Por Salvatore Laudicina*

Un día ordinario en la húmeda y tropical Buenaventura. El reloj marca las 9:00 p.m. Llueve. Melancolía traviesa en el aire.

La soledad desfila con el garbo y la sensualidad de Cindy Crawford por la calle Bavaria, una de las más prestigiosas de la ciudad.

Como dato curioso, quisiera añadir que en la parte baja de esta calle se ubica el edificio del CAD (Centro Administrativo Distrital), morada del famoso mural Buenaventura: 450 años al Cosmos, pintado por los Acuarelistas de San Cipriano entre 1989 y 1990.

Una luz blancuzca que emana del poste de energía eléctrica, un par de taxis descendiendo. A lo lejos, una pareja de transeúntes besándose mientras ella sostiene el paraguas y él las bolsas del supermercado.

La profundidad y la composición son perfectas. Ambrosía pura para el difunto fotógrafo francés Henri Cartier Bresson.

En lo más recóndito de mi alma, anhelo escuchar el saxofón de John Coltrane mientras me dirijo a casa.

Sería fantástico darle a la escena un aire nostálgico, bohemio, arrullar mi miedo con tan excelso sonido.

Sí, tengo miedo. Mucho miedo. Pero es un miedo bonito. Los miedos bonitos son aquellos que nacen en la niñez y hacen las veces de guardianes y amigos leales cuando creces.

Me encomiendo a Dios y camino lo más lento posible. Esto puede sonar extraño cuando has sido robado dos veces en un mismo año, precisamente en esta calle, una con arma de fuego y otra con arma blanca, en 2022, pero contemplar la lluvia aterrizando en los techos es un deleite.

Entonces, él sale de su escondite para que conversemos durante el breve recorrido. Esta noche, quiere que le hable de mi niñez.

Le narro cuando jugaba debajo de la lluvia con mi hermano mayor, mis primos y los hermanos Taylor, personajes legendarios de la calle Bavaria en aquellos días, y los niños que vivían en las calles vecinas.

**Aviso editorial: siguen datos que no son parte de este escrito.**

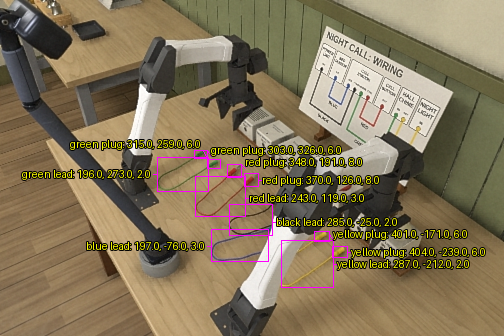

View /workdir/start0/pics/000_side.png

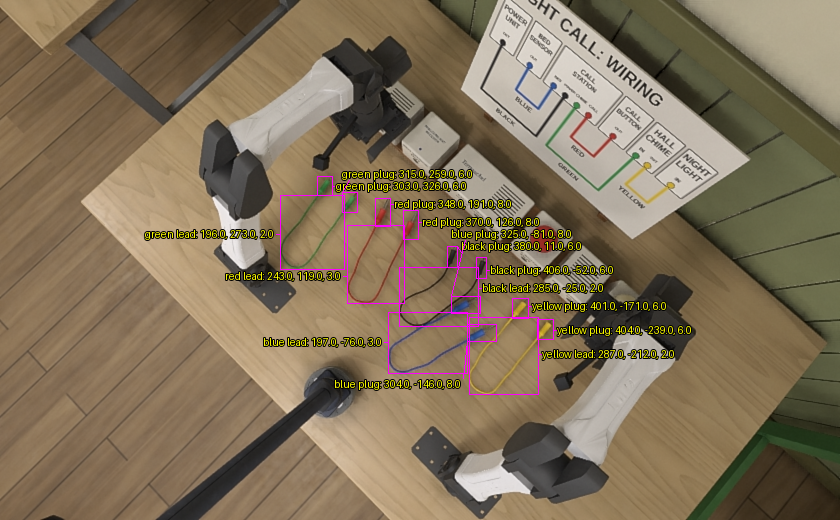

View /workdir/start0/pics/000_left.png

Todavía me parece escuchar el sonido de la pelota en mi espalda, tatuada en la camiseta, cuando jugábamos yeimi. Casi siempre, mi equipo ganaba. La felicidad genuina. Risas al unísono y una batalla de apodos antes de marcharnos a nuestras casas.

La hora límite siempre era la misma: 9:00 p.m. Ni un minuto más. Si nos excedíamos, las voces de nuestros padres y de los adultos que nos conocían desde recién nacidos retumbaban en toda la calle.

Todos sentíamos el miedo bonito en lo más recóndito del estómago. Literalmente, escuchábamos allá dentro una plácida conversación de mariposas risueñas y gorriones bailarines.

En este punto de la narración, llegamos al viejo edificio donde vivía la abuela materna de mis primos: mi tía Amparo. Ella es una de las mejores cocineras que he conocido, un alma sin edad y una de las mujeres más resilientes que conozco.

En comparación a esa época, la edificación vive hoy un apocalipsis estético: una fachada descolorida, rastros de humedad y moho, roedores. De hecho, por lo que alcanza a observarse cuando algunos inquilinos se asoman a la ventana, las paredes interiores suplican a gritos que regresen los viejos tiempos.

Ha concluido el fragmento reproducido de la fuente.